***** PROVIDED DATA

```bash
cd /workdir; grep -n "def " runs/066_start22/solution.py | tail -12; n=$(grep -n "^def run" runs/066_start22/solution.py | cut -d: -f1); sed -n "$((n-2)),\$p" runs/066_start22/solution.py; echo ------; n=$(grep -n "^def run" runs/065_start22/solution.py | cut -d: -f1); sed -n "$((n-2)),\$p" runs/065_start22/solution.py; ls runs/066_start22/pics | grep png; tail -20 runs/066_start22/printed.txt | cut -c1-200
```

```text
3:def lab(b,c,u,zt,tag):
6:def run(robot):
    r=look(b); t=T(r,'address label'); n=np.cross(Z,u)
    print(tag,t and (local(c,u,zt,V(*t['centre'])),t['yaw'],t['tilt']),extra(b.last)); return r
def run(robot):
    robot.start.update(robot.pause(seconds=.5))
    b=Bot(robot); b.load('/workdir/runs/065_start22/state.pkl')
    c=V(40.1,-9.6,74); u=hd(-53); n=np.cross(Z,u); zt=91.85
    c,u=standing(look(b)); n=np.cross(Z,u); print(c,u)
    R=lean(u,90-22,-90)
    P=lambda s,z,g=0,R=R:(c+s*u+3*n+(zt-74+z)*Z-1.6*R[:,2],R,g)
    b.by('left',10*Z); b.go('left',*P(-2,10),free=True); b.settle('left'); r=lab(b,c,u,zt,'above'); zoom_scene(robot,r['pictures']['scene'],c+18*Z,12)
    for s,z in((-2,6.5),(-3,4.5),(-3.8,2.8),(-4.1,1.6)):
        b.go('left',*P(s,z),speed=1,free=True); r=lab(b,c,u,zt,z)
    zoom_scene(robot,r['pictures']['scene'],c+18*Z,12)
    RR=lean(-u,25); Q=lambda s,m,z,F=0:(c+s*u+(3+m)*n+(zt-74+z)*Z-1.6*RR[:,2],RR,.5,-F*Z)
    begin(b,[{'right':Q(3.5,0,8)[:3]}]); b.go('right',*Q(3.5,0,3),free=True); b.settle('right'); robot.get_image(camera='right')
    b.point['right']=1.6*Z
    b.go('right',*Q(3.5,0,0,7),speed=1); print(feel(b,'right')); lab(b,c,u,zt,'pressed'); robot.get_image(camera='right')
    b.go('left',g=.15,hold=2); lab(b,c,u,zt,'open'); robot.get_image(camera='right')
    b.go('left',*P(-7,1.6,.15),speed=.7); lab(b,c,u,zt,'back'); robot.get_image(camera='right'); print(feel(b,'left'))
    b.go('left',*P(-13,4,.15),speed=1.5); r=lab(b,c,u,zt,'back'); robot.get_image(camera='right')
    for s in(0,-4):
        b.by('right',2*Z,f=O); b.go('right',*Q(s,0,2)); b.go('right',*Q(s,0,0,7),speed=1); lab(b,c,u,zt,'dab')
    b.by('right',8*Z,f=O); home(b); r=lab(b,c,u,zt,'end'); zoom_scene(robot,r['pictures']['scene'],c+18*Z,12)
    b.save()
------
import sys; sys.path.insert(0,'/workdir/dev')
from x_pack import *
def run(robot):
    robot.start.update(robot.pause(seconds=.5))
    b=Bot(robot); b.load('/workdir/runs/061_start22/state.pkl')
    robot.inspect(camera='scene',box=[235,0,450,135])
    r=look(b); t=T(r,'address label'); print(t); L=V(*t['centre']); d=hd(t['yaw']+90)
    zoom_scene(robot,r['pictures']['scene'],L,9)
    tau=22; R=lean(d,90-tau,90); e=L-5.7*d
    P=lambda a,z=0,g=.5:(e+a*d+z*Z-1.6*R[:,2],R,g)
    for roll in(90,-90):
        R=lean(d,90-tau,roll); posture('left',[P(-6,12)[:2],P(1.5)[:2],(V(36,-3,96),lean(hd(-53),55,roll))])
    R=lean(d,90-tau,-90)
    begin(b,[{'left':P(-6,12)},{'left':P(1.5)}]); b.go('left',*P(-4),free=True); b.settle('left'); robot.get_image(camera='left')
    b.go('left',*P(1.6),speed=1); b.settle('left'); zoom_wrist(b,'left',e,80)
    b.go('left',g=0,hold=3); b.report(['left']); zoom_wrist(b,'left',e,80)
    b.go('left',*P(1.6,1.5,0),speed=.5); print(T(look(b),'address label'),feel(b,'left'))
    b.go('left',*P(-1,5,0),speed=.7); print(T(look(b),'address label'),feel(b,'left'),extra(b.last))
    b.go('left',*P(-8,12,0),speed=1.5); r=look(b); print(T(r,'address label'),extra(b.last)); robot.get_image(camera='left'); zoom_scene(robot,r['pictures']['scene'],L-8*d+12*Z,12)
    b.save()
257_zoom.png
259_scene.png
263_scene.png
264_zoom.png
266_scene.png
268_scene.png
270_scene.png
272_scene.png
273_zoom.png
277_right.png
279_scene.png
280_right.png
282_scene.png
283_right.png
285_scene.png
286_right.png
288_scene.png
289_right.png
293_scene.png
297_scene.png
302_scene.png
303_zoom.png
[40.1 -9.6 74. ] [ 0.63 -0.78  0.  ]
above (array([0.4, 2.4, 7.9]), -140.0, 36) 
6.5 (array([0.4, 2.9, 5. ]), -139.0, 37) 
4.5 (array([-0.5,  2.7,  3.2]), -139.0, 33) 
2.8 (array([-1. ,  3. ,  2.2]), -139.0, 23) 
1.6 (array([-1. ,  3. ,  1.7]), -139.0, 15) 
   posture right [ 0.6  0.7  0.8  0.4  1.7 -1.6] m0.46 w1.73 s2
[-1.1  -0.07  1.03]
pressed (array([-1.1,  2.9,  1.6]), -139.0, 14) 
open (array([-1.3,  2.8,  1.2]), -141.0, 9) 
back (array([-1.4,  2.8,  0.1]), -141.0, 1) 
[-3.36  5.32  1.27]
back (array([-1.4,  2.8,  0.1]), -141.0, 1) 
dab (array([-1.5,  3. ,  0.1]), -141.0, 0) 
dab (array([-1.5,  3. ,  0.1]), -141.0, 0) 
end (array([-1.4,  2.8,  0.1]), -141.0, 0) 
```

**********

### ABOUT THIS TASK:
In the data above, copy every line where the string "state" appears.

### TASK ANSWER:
    b=Bot(robot); b.load('/workdir/runs/065_start22/state.pkl')
    b=Bot(robot); b.load('/workdir/runs/061_start22/state.pkl')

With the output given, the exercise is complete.